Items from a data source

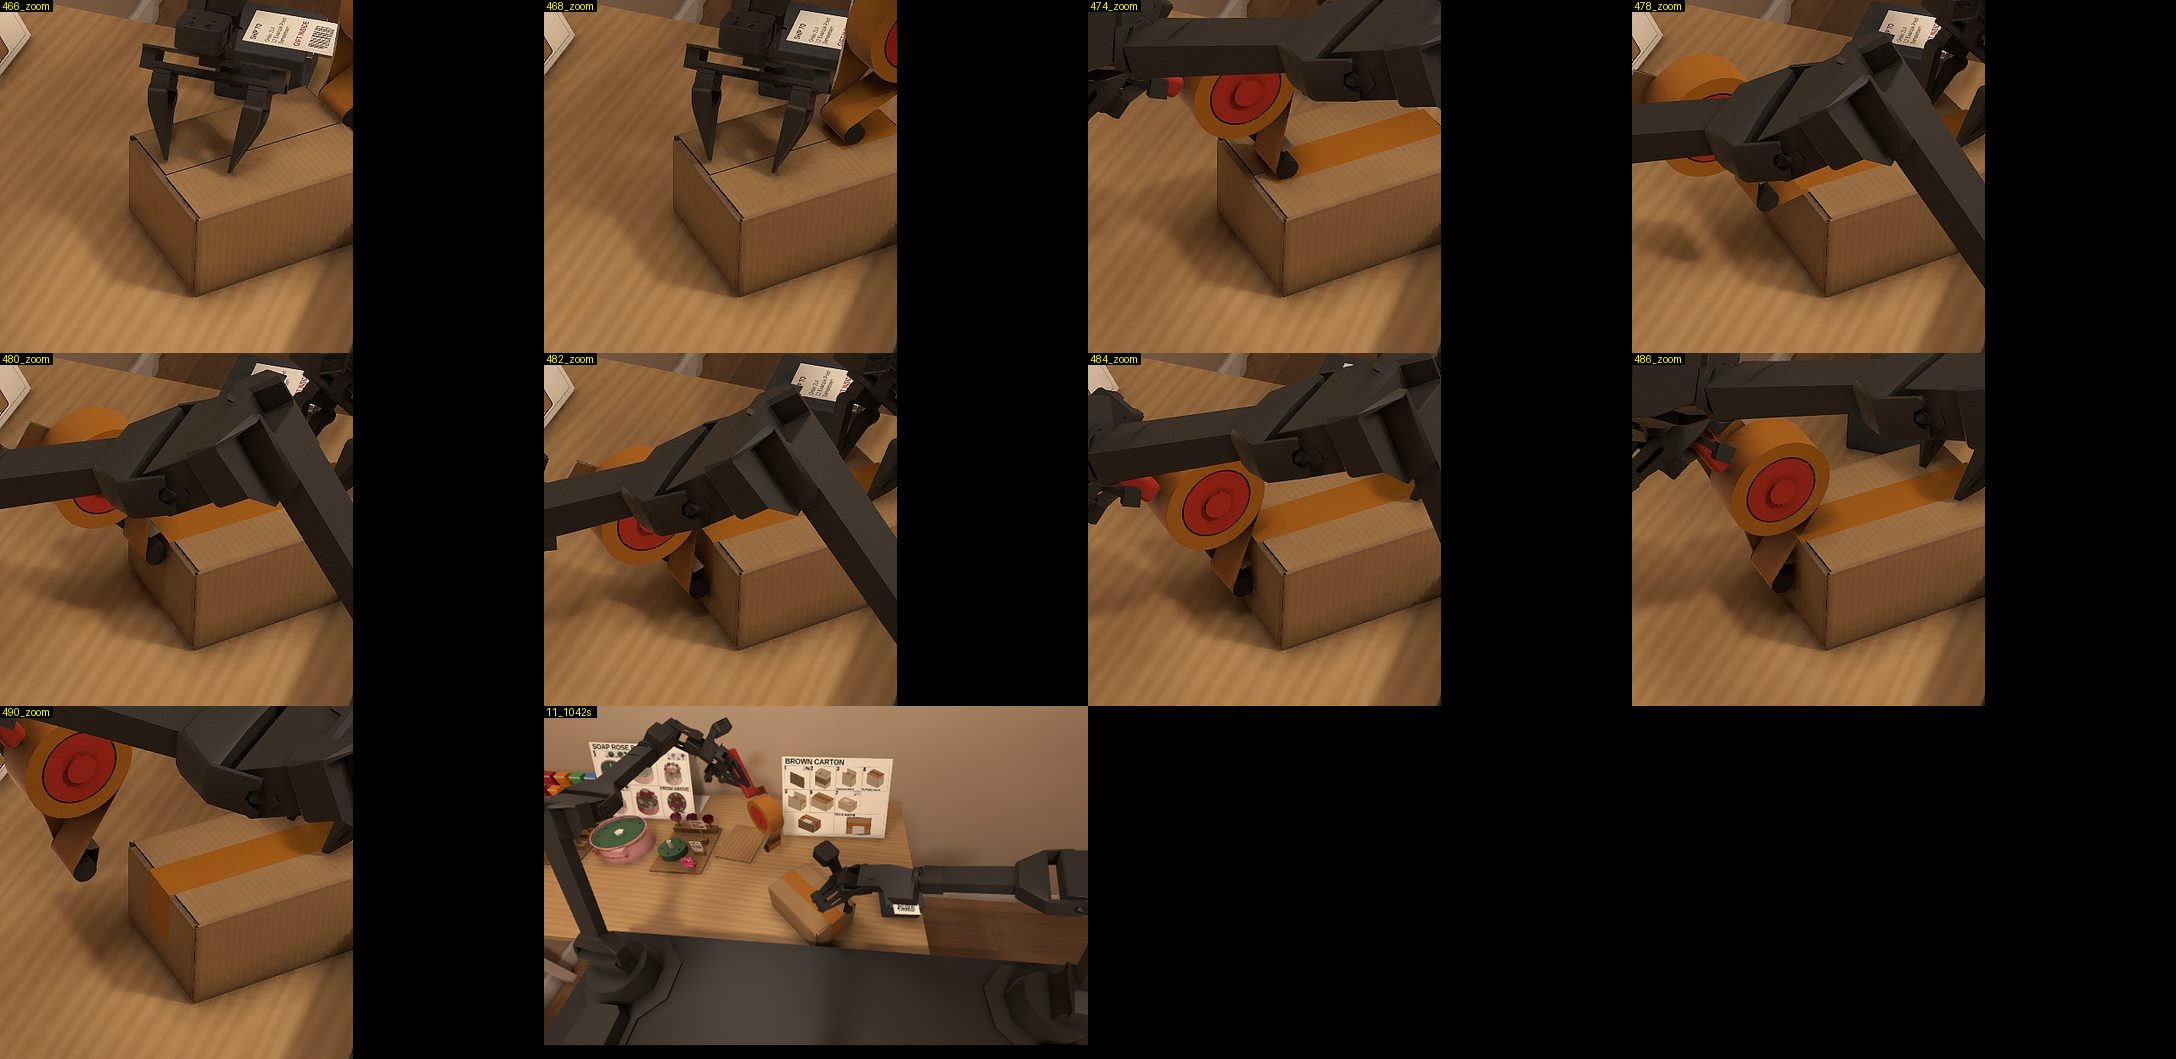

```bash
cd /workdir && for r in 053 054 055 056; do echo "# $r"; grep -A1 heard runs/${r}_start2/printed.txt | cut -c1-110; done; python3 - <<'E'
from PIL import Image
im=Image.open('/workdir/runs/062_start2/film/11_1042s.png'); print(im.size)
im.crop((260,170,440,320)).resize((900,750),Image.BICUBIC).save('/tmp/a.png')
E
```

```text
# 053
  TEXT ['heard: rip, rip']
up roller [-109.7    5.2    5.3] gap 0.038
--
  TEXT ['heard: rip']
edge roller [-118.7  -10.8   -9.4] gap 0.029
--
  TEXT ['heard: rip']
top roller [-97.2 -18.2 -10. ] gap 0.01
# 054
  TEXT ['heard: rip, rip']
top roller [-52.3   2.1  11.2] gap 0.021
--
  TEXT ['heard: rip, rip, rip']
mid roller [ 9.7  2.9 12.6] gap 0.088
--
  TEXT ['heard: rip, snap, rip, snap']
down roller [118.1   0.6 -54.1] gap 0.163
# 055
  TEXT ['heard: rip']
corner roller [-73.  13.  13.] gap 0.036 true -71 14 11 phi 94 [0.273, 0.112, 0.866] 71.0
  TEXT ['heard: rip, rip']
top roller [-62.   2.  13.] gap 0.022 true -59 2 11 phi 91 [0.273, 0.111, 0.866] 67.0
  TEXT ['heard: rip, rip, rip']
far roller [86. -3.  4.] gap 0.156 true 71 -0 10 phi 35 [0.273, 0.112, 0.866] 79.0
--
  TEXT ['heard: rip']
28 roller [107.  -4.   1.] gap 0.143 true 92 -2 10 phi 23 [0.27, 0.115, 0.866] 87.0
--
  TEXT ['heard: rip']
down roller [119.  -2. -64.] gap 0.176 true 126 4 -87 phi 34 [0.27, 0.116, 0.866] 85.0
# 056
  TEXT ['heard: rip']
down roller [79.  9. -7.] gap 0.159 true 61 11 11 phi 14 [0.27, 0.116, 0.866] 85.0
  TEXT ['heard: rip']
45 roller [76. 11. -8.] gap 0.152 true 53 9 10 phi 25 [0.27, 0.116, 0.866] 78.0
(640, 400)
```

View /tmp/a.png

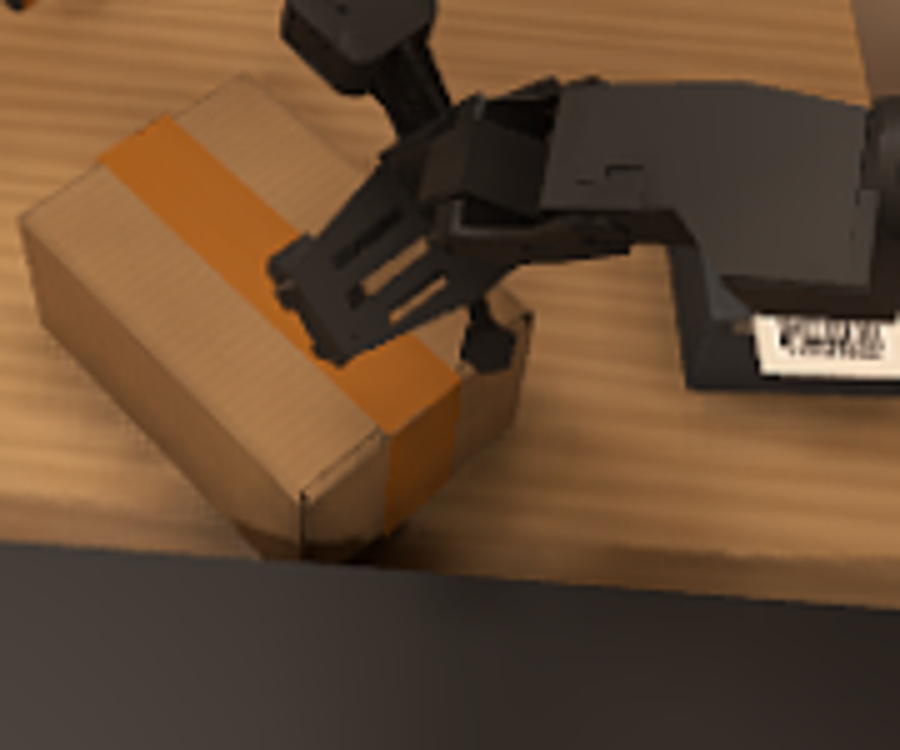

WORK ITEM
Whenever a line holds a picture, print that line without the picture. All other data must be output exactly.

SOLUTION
```bash
cd /workdir && for r in 053 054 055 056; do echo "# $r"; grep -A1 heard runs/${r}_start2/printed.txt | cut -c1-110; done; python3 - <<'E'
from PIL import Image
im=Image.open('/workdir/runs/062_start2/film/11_1042s.png'); print(im.size)
im.crop((260,170,440,320)).resize((900,750),Image.BICUBIC).save('/tmp/a.png')
E
```

```text
# 053
  TEXT ['heard: rip, rip']
up roller [-109.7    5.2    5.3] gap 0.038
--
  TEXT ['heard: rip']
edge roller [-118.7  -10.8   -9.4] gap 0.029
--
  TEXT ['heard: rip']
top roller [-97.2 -18.2 -10. ] gap 0.01
# 054
  TEXT ['heard: rip, rip']
top roller [-52.3   2.1  11.2] gap 0.021
--
  TEXT ['heard: rip, rip, rip']
mid roller [ 9.7  2.9 12.6] gap 0.088
--
  TEXT ['heard: rip, snap, rip, snap']
down roller [118.1   0.6 -54.1] gap 0.163
# 055
  TEXT ['heard: rip']
corner roller [-73.  13.  13.] gap 0.036 true -71 14 11 phi 94 [0.273, 0.112, 0.866] 71.0
  TEXT ['heard: rip, rip']
top roller [-62.   2.  13.] gap 0.022 true -59 2 11 phi 91 [0.273, 0.111, 0.866] 67.0
  TEXT ['heard: rip, rip, rip']
far roller [86. -3.  4.] gap 0.156 true 71 -0 10 phi 35 [0.273, 0.112, 0.866] 79.0
--
  TEXT ['heard: rip']
28 roller [107.  -4.   1.] gap 0.143 true 92 -2 10 phi 23 [0.27, 0.115, 0.866] 87.0
--
  TEXT ['heard: rip']
down roller [119.  -2. -64.] gap 0.176 true 126 4 -87 phi 34 [0.27, 0.116, 0.866] 85.0
# 056
  TEXT ['heard: rip']
down roller [79.  9. -7.] gap 0.159 true 61 11 11 phi 14 [0.27, 0.116, 0.866] 85.0
  TEXT ['heard: rip']
45 roller [76. 11. -8.] gap 0.152 true 53 9 10 phi 25 [0.27, 0.116, 0.866] 78.0
(640, 400)
```

View /tmp/a.png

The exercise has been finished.